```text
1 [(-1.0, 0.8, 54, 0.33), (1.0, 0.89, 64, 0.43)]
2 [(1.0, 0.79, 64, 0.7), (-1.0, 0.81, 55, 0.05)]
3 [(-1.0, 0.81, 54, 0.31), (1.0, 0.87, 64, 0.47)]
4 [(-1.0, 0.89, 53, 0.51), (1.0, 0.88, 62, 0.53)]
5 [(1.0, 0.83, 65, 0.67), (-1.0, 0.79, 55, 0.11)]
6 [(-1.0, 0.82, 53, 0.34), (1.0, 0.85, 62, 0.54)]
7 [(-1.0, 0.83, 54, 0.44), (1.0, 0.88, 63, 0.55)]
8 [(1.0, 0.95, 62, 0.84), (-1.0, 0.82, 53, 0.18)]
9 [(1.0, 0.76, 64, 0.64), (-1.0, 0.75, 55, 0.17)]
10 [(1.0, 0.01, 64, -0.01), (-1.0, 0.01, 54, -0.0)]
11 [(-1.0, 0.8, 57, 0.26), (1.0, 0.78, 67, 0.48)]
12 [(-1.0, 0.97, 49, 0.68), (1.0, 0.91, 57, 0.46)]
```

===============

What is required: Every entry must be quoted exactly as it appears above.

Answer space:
```text
1 [(-1.0, 0.8, 54, 0.33), (1.0, 0.89, 64, 0.43)]
2 [(1.0, 0.79, 64, 0.7), (-1.0, 0.81, 55, 0.05)]
3 [(-1.0, 0.81, 54, 0.31), (1.0, 0.87, 64, 0.47)]
4 [(-1.0, 0.89, 53, 0.51), (1.0, 0.88, 62, 0.53)]
5 [(1.0, 0.83, 65, 0.67), (-1.0, 0.79, 55, 0.11)]
6 [(-1.0, 0.82, 53, 0.34), (1.0, 0.85, 62, 0.54)]
7 [(-1.0, 0.83, 54, 0.44), (1.0, 0.88, 63, 0.55)]
8 [(1.0, 0.95, 62, 0.84), (-1.0, 0.82, 53, 0.18)]
9 [(1.0, 0.76, 64, 0.64), (-1.0, 0.75, 55, 0.17)]
10 [(1.0, 0.01, 64, -0.01), (-1.0, 0.01, 54, -0.0)]
11 [(-1.0, 0.8, 57, 0.26), (1.0, 0.78, 67, 0.48)]
12 [(-1.0, 0.97, 49, 0.68), (1.0, 0.91, 57, 0.46)]
```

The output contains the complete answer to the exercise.